EL HUERFANO DE TAMBO
COLORADO
Tres jóvenes mineros que se
habían unido para explotar una mina de plata a extramuros de la vieja ciudad
cerreña, vieron premiados sus esfuerzos y privaciones, en muy corto tiempo.
Habían descubierto un filón admirablemente fabuloso que, al explotarlo
debidamente, les dio ingentes cantidades que en las Cajas Reales las trocaron
en monedas de oro reluciente.
Desconfiados uno del otro,
decidieron encargar la custodia de sus riquezas a una cuarta persona, ajena a
sus intereses. Después de tanto buscar, determinaron hacer depositario de sus
caudales al viejo dueño del tambo que contaba con una fonda bien provista donde
tomaban sus alimentos como pensionistas. Al entregar los caudales, en un
pequeño cofre de madera revestida en cuero repujado, tuvieron mucho cuidado de
encargarle muy autoritaria, pacienzuda y constantemente que, el cofre,
solamente se lo daría a los tres juntos. Nunca a uno solo.
·
Debes recordarlo siempre que sólo a los tres
juntos nos entregarás este valioso encargo fruto de nuestro trabajo – dijeron.
·
Lo tendré muy en cuenta – dijo el depositario y
guardó el cofre en un buen escondite.
Así cuando los jóvenes querían
aumentar sus depósitos en el arca, conjuntamente lo solicitaban y, cumpliendo
su cometido, se lo devolvían. Así muchas veces. Fue transcurriendo el tiempo en
el que los jóvenes alternaban las duras tareas de la mina con sus semanales y
notables francachelas. Dos de ellos tocaban guitarras y cantaban, el otro tañía
el violín. Este último cuidaba mucho de su instrumento extremando su celo en
protegerlo; tanto es así, que para que esté seguro, se lo entregaba al viejo de
la fonda para que se lo cuidara con mucho empeño.
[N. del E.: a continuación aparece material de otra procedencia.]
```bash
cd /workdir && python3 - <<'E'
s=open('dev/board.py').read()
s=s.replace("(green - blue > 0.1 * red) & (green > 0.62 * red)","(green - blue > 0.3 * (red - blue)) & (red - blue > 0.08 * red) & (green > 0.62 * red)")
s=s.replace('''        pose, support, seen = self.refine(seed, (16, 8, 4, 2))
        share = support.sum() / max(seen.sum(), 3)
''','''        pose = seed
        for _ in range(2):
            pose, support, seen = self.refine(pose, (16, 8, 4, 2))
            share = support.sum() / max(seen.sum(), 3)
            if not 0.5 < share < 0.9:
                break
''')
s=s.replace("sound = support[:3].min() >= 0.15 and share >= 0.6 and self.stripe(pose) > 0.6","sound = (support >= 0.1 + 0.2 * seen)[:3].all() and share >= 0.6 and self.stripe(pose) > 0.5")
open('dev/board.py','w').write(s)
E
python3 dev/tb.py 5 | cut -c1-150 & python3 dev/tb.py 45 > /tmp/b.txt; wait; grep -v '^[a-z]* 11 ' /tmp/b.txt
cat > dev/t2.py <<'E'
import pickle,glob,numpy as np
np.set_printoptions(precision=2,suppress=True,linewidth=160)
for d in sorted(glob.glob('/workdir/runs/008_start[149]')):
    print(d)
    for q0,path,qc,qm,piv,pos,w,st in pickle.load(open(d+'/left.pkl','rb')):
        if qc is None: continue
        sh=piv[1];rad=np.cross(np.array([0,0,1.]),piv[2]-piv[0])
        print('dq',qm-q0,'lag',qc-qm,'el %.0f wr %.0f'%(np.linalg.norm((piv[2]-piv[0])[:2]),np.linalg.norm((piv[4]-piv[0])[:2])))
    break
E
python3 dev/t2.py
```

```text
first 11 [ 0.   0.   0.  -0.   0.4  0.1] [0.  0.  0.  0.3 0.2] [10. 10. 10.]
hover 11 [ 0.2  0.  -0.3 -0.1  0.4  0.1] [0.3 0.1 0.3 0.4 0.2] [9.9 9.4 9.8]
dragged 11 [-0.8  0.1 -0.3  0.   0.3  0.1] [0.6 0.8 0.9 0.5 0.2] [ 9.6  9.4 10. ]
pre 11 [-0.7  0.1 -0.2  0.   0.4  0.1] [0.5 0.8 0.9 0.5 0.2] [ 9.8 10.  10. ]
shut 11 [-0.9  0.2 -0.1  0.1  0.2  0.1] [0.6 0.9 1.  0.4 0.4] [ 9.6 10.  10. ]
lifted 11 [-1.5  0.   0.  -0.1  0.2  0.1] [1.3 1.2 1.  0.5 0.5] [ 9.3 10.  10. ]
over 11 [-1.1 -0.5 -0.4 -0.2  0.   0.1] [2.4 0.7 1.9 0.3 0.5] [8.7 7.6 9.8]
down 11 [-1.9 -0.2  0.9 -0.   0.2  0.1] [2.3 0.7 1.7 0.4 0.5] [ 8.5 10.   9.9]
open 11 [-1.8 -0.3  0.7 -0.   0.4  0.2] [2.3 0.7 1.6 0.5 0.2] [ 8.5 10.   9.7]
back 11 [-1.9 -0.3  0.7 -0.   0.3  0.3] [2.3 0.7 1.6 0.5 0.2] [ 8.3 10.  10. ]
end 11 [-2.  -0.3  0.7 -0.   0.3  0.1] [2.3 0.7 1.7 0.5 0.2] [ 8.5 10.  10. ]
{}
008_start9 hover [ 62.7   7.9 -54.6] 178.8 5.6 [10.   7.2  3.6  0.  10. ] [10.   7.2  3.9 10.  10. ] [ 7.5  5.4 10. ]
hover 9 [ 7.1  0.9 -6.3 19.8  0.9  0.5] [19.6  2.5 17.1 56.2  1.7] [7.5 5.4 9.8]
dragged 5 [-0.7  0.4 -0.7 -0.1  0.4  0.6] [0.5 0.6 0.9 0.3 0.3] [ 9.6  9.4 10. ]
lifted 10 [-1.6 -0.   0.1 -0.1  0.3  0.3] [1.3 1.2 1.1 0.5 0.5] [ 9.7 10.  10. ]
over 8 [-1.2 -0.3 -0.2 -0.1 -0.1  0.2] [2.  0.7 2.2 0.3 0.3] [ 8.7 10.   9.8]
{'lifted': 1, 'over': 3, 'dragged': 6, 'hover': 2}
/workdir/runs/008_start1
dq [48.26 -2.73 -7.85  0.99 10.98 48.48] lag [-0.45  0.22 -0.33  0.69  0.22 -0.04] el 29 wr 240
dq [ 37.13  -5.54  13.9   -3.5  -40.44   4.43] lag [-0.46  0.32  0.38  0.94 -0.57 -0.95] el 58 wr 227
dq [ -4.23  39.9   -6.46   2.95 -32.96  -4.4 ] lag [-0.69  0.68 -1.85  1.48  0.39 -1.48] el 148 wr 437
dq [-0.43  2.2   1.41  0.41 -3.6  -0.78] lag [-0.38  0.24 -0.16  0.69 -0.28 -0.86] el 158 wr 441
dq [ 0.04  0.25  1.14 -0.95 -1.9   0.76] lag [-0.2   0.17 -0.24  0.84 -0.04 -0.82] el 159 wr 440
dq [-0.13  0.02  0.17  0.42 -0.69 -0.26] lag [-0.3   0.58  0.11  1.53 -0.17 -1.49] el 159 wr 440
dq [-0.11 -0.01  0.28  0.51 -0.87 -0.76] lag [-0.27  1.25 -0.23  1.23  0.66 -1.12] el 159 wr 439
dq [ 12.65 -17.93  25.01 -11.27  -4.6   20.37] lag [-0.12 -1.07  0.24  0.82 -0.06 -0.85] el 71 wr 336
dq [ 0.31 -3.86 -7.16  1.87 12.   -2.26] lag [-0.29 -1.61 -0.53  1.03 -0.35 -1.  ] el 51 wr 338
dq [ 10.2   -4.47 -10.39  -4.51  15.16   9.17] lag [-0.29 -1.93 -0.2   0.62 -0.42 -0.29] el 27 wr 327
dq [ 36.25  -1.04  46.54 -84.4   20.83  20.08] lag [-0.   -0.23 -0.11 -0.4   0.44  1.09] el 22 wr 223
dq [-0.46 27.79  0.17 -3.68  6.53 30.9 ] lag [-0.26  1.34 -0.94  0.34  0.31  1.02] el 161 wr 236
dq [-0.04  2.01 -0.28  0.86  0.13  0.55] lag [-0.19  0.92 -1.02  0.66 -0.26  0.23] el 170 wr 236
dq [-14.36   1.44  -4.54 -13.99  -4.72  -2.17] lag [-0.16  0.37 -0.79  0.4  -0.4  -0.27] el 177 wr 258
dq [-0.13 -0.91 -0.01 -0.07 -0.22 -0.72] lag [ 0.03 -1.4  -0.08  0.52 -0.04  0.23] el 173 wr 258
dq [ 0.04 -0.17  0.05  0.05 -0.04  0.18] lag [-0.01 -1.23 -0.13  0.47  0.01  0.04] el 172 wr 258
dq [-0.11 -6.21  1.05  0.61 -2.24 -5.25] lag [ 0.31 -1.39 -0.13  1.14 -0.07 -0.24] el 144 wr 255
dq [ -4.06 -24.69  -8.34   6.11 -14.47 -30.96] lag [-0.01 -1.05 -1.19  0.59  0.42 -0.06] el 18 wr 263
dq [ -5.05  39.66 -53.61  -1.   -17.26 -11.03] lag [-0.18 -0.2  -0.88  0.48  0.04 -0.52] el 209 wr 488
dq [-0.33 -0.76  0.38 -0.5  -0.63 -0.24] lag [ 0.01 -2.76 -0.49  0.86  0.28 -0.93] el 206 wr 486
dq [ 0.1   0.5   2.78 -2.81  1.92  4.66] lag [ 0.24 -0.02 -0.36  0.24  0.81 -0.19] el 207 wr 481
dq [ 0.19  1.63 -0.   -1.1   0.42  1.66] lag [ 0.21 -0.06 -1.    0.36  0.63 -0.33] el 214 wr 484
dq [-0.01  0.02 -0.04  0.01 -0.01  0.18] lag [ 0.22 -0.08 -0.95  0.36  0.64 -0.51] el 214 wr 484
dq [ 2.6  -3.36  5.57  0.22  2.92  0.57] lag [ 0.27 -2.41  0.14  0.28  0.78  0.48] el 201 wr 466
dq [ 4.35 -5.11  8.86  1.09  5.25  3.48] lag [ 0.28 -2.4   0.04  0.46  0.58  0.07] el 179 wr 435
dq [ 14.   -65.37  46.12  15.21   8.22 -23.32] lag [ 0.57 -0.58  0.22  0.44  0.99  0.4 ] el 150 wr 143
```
Un día, alegres y acicalados para
la juerga, salieron muy rumbosos y entusiastas; estando en la calle, repararon
que el violinista no portaba su instrumento por lo que lo conminaron a que
urgentemente se lo pidiera al posadero. El violinista les ordenó que lo
esperaran y raudamente se presentó ante el viejo al que ordenó:
·
Entrégame el cofre con nuestros ahorros.
·
¡No… tú sabes que ante los tres juntos y cuando
así me lo pidan lo entregaré! – Dijo indignado el posadero.
·
¡Claro que así ha de ser! – repuso el joven
violinista tranquilizándolo – para que veas que es así, acércate a la ventana y
delante de ti, ellos lo autorizarán – al oír esto el viejo le siguió y, desde
la ventana dirigiéndose a sus amigos, dijo:
·
¡Amigos del alma! ¿No es cierto que no tenemos
tiempo que perder y debe entregármelo? - como verán el astuto no mencionaba el
instrumento. Los amigos sin pizca de sospecha y suponiendo que se refería al
violín, desde abajo gritaron conjuntamente:
·
¡Claro que sí!…¡Dáselo inmediatamente!…
·
Muy bien – dijo el anciano – y se apartó a
cumplir la orden, en tanto el violinista decía a sus amigos:
·
Enseguida lo llevo. Ustedes adelántense que
pronto los alcanzaré.
Al ver que sus amigos se iban muy
confiados, el joven violinista fue hasta el viejo que sin ningún reparo le hizo
entrega del cofre.
Aquella noche después de pasar
gratas horas de alegría, llegaron al amanecer haciendo un ruido infernal. Para
acallarlos el viejo se levantó de su cama y fue al encuentro de los tunantes:
·
No hagan tanto ruido por favor que hay mucha
gente durmiendo en el Tambo.
·
Está bien – respondió uno de los jaranistas y
muy enojado prosiguió – ¿Dónde está nuestro compañero?
El anciano se quedó perplejo,
pero reponiéndose de su sorpresa, narró con lujo de detalles lo que había
ocurrido con el cofre. Todo fue enterarse de la ocurrencia para emprenderla
contra el viejo posadero a quien los perjudicados lo llevaron a empellones ante
la presencia del juez, que, al escuchar la historia, determinó que el viejo
debía pagar –en termino de 48 horas- los costos del perjuicio; caso contrario
sería despojado de todos sus bienes y encarcelado por toda su vida después de
ser flagelado públicamente en Chaupimarca.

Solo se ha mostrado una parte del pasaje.